For many victims of Nazi brutality, music was an important means of preserving and asserting their humanity. This music also serves as a form of historical documentation; a telling glimpse into the events and emotions that their creators and original audiences experienced firsthand. This year’s program will feature stories and songs performed by Karen Uslin. She is adjunct professor of Musicology and Fellow for the Center of Holocaust and Genocide Studies at Rowan University. Dr. Uslin will focus on what happened in the Theresienstadt (Terezin) Concentration Camp where music offered Jews a way to escape from reality, gave voice to their yearning for freedom, and offered ways to find comfort and hope amidst inhuman conditions.
In November, 1941, noted conductor Rafael Schächter gathered his belongings in preparation of being deported to Terezin. While many of us in that situation may focus on packing necessities such as food and clothes, Schächter chose two musical scores to bring with him: Smetana’s “The Bartered Bride” and Verdi’s “Requiem.” This latter piece, a Catholic mass for the dead and a representation of Italian nationalism, would become a piece of resistance, a Kaddish* (a Jewish prayer in memory of the dead) in the midst of a Nazi concentration camp.

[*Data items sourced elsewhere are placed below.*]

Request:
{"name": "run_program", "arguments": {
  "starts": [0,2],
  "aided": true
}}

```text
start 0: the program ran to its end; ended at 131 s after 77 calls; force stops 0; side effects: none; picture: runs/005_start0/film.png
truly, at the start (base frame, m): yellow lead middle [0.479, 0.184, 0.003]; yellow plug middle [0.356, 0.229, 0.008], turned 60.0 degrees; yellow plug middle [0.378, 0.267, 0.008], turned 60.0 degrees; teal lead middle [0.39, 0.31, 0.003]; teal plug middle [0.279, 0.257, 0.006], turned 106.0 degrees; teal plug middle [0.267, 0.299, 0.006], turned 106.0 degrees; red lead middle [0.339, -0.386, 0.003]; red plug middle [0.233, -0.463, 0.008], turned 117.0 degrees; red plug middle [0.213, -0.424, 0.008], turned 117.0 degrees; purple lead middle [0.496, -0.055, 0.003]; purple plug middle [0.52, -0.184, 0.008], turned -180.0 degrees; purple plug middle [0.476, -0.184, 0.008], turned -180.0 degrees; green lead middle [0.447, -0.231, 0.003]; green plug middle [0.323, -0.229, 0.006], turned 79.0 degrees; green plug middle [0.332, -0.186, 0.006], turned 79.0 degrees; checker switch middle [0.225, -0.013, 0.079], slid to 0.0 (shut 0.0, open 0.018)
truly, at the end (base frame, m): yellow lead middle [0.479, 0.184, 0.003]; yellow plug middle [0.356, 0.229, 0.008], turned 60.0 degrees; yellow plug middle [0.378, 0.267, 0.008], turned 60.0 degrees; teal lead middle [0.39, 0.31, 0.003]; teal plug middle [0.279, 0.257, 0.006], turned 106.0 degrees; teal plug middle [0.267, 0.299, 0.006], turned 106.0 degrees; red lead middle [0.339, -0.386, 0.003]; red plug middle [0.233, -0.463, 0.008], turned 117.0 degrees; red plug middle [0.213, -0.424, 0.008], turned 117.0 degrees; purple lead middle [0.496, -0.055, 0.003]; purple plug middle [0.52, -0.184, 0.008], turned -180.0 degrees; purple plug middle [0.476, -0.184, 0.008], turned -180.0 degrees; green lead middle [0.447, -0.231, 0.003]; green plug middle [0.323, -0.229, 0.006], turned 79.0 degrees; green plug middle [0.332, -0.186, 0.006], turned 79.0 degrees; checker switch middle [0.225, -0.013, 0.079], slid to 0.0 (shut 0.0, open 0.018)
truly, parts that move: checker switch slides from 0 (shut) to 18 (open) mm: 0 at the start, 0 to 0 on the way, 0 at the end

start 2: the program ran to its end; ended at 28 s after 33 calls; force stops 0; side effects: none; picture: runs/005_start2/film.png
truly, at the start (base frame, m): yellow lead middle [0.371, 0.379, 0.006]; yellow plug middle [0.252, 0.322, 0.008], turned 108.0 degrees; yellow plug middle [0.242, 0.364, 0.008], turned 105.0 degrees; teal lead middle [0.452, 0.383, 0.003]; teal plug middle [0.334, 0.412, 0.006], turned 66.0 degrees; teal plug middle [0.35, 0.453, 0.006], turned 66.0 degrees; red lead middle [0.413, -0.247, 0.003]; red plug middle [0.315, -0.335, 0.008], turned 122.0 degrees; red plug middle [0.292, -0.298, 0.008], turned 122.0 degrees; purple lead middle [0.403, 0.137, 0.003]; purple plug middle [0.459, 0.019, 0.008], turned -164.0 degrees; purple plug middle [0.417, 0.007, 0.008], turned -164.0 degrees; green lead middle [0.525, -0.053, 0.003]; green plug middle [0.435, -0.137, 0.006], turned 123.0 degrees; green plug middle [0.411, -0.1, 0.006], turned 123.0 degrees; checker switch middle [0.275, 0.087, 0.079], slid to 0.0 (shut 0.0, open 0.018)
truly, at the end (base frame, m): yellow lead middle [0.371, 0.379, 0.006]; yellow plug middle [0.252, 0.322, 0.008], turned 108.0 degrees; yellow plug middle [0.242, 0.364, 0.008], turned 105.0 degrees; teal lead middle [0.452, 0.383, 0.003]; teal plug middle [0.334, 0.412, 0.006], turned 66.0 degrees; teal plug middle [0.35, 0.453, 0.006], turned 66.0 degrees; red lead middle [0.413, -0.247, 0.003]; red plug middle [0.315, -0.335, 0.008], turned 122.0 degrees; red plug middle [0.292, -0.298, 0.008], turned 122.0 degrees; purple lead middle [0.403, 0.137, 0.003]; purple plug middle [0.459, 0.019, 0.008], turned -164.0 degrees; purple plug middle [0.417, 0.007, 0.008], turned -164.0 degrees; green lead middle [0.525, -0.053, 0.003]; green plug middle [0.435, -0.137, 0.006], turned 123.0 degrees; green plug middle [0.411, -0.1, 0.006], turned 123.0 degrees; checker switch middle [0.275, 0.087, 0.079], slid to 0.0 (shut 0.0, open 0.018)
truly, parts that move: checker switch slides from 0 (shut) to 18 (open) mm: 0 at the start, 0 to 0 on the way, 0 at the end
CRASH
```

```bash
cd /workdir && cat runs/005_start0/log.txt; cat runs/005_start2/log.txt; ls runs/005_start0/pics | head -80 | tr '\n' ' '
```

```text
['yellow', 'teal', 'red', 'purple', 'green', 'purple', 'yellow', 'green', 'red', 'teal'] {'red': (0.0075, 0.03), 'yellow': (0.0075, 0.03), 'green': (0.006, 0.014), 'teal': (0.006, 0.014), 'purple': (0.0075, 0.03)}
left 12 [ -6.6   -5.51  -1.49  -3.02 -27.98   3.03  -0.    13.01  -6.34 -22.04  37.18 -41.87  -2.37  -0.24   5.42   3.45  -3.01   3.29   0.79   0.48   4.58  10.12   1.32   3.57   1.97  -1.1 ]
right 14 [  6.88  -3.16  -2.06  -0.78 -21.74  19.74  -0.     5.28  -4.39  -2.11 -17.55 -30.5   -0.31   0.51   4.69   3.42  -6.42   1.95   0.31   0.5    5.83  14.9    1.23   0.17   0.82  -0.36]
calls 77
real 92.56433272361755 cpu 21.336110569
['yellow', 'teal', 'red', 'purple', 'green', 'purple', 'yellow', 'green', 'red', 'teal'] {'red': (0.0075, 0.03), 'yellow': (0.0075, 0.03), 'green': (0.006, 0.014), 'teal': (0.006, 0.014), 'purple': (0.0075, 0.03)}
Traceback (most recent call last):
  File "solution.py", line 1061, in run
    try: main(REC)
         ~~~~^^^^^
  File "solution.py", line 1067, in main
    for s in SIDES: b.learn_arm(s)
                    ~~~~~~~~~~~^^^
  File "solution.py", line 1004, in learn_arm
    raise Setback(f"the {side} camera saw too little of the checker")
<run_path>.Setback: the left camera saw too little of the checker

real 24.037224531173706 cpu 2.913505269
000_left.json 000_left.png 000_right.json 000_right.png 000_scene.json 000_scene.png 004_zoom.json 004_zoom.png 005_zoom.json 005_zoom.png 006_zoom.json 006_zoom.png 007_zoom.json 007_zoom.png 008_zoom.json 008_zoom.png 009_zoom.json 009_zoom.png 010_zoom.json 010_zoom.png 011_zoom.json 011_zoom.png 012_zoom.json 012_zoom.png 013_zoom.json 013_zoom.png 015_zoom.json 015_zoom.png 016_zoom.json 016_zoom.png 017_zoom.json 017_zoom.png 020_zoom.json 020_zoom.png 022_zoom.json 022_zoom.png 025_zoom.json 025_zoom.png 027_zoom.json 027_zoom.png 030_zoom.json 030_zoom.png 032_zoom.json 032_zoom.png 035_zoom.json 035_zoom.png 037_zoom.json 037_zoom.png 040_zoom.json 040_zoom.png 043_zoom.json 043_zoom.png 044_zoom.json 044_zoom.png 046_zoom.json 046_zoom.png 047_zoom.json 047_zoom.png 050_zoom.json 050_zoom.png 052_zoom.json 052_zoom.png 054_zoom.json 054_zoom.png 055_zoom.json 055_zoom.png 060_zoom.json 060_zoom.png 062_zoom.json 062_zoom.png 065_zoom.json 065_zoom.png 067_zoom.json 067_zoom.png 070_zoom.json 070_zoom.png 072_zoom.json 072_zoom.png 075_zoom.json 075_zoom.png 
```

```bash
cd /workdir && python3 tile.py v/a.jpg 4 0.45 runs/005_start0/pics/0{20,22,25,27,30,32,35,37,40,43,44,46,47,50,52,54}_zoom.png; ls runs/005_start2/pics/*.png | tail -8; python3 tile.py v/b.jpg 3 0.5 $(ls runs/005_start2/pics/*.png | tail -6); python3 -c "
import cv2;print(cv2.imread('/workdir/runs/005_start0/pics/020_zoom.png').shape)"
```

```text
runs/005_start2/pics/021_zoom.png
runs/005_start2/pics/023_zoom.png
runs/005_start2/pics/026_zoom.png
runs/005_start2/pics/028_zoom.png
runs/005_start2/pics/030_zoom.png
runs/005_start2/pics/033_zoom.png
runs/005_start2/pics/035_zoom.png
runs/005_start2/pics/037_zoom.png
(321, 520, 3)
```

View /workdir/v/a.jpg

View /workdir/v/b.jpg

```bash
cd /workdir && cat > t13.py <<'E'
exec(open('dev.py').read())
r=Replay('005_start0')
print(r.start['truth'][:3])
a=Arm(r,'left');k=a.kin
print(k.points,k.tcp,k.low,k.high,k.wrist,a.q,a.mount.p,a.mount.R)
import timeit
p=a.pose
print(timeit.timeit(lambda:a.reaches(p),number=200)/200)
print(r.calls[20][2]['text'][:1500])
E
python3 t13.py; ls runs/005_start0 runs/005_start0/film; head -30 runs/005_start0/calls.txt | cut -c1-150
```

The Latin liturgy talks about the end of the world and what happens to those who commit evil. Even as they were facing their own destruction, the Jews, through the Requiem, were telling the Nazis how the Third Reich was doomed. Schächter conducted an adult chorus of 150 Jews which engaged in 16 performances of the massive and complex “Requiem” learned by rote from a single vocal score and accompanied by a legless upright piano—before audiences of other prisoners, SS officers, and German army staff members. Their purpose: to sing to their captors words that could not be spoken.
Schächter himself died on a 1945 death march from Auschwitz, but survivors who sang in his “Requiem” credit their lives to this piece and one man’s mission to use music as a means of defiance. In doing so, they all proved that the way to combat the worst of humanity is to find strength and courage in humanity’s best.
Dr. Uslin received her Ph.D. in musicology from The Catholic University of America in 2015, her bachelor’s degree in Music and Theater from Muhlenberg College and her master’s degree in Music History from Temple University. She is currently under contract with Indiana University Press to publish an English source on the writings of Terezin composer Viktor Ullmann. She has also performed at various venues around the world, including the Vatican, the Academy of Music in Philadelphia and the Kennedy Center in Washington, D.C.
* NOTE: Although one form of the Kaddish is recited in memory of the dead, the prayer itself says nothing about death; its theme is the greatness of God, reflected in its opening words: “Yitgadal ve-yitkadash, Shmei rabbah–May His name be magnified and made holy…” The prayer’s conclusion speaks of a future age in which God will redeem the world.